Dinner – Saturday, November 21, 2015
Lord Stanley is one of San Francisco’s new “service included” restaurants (praise be!). The chef-owners have a solid pedigree from Europe and New York, and have spent some time working locally as well. I’m not quite sure why we were drawn to this place – perhaps the name? (is it the colonial in me?). It certainly was not the new Michelin ratings, although they were released at an opportune moment and raised expectations. We ordered their full tasting menu – here is what we ate:
Smoked trout, compressed sorrel, creme fraiche
As an amuse bouche, cured fish with a creamy element seems to be turning into a fixture at many restaurants.
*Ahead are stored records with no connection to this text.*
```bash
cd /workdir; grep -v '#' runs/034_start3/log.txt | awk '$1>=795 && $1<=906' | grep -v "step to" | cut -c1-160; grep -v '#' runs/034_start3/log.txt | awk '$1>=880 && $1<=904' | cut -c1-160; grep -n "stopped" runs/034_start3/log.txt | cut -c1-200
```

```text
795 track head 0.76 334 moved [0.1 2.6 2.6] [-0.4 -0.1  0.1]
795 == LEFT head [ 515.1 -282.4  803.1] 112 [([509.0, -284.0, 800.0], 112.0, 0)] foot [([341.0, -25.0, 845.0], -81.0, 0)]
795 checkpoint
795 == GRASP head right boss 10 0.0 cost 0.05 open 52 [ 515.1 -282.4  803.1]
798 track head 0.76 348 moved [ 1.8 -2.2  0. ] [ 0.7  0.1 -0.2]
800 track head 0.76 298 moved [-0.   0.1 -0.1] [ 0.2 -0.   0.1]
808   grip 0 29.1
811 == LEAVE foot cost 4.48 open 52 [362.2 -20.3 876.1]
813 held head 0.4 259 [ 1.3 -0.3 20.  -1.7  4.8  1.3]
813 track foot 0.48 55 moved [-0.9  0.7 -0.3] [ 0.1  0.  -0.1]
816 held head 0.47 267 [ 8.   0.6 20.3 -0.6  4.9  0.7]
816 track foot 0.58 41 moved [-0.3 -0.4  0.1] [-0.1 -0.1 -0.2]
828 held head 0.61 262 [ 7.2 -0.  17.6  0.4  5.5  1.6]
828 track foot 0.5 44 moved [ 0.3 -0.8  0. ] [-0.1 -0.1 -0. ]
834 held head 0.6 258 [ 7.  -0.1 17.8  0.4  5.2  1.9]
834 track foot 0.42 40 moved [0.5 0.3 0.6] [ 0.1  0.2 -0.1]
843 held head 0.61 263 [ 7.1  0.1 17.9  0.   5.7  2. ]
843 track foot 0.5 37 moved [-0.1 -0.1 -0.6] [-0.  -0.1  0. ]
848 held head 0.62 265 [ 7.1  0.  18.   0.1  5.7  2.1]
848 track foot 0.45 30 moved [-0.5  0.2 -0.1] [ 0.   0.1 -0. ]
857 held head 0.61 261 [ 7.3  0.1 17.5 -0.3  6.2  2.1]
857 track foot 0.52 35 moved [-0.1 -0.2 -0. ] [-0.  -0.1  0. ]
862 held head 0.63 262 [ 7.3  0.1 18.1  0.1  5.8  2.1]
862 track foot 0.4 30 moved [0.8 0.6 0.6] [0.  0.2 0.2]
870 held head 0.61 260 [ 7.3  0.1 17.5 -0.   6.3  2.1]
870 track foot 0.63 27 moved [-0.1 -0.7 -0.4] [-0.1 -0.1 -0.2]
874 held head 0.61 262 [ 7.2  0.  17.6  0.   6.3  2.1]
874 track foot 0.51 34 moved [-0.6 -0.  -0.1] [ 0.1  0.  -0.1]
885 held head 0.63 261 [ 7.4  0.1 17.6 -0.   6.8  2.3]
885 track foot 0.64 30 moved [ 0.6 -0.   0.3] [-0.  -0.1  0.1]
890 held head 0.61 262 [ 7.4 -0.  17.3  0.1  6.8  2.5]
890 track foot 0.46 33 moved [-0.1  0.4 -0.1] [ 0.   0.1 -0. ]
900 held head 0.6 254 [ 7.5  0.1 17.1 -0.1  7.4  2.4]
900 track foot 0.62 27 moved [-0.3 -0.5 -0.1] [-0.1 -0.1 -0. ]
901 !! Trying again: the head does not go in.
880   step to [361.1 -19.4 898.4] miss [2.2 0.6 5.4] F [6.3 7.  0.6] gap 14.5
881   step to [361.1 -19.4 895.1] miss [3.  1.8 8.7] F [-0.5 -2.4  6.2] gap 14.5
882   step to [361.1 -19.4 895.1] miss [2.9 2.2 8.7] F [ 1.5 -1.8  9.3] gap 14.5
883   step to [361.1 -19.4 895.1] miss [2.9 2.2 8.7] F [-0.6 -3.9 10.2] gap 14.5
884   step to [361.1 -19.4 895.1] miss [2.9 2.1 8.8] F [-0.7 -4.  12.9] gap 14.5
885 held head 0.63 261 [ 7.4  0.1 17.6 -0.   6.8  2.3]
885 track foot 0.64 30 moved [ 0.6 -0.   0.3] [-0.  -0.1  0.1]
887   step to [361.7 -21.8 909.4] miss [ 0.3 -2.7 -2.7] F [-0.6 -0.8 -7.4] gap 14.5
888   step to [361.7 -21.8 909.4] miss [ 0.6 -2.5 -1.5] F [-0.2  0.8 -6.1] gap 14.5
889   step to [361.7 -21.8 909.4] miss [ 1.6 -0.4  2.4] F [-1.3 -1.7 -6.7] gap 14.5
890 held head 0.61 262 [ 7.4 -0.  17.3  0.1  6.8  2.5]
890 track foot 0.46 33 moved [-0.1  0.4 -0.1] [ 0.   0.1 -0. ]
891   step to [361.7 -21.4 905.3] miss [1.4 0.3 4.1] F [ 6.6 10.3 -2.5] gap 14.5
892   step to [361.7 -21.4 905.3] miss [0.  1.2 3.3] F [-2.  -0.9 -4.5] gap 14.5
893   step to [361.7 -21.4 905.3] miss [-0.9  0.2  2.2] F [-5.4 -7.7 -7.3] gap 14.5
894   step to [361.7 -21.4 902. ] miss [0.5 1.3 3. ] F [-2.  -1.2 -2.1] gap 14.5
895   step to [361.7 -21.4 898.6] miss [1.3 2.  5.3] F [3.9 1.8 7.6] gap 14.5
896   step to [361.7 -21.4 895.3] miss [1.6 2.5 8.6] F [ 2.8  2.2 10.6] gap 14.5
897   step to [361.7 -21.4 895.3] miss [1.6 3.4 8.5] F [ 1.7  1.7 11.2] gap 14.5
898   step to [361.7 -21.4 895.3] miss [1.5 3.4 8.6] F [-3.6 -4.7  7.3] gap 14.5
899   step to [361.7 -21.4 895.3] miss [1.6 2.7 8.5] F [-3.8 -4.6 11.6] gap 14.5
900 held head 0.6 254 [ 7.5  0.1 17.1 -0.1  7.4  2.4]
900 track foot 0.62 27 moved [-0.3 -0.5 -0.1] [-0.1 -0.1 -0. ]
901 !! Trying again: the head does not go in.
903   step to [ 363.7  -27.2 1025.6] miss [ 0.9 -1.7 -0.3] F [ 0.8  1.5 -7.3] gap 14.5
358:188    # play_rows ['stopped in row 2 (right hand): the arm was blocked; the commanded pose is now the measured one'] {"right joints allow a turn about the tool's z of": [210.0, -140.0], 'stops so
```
This one had excellent texture.
Compressed squash, house-made ricotta, parsley
Great contrast between the creamy cheese and crunchy veil of squash. But it was the parsley broth, infused with Granny Smith apple vinegar, that stole the show – really beautiful acidity.
Roasted chestnut, crispy hen, celery root
The kitchen has a way with broths – this one, again, was superlative. Light and tangy, a perfect contrast to the earthniess of roasted chestnuts and trumpet mushrooms. The chicken skin was crisp, the meat flavourful – my dish of the night.
Confit foie gras, quince, walnut butter, brioche
Scallop, cabbage, coastal herbs, curry oil
Very well cooked. For the third time tonight, a standout broth. This time, it was a buttery fumet spiked with curry oil – so good with the compressed cabbage and succulent coastal vegetables.
Grilled wagyu, sunchokes, black garlic
Persimmon sorbet, cava
Chocolate ganache, Earl Grey, frozen yogurt
The meal started off very strong for us, but then it kind of coasted to the finish – in particular, neither dessert resonated with me. One Michelin star is slightly generous at this point, especially because the restaurant is only half-a-year old. I suspect the kitchen still needs time to tweak their style, but I can see them hitting the mark.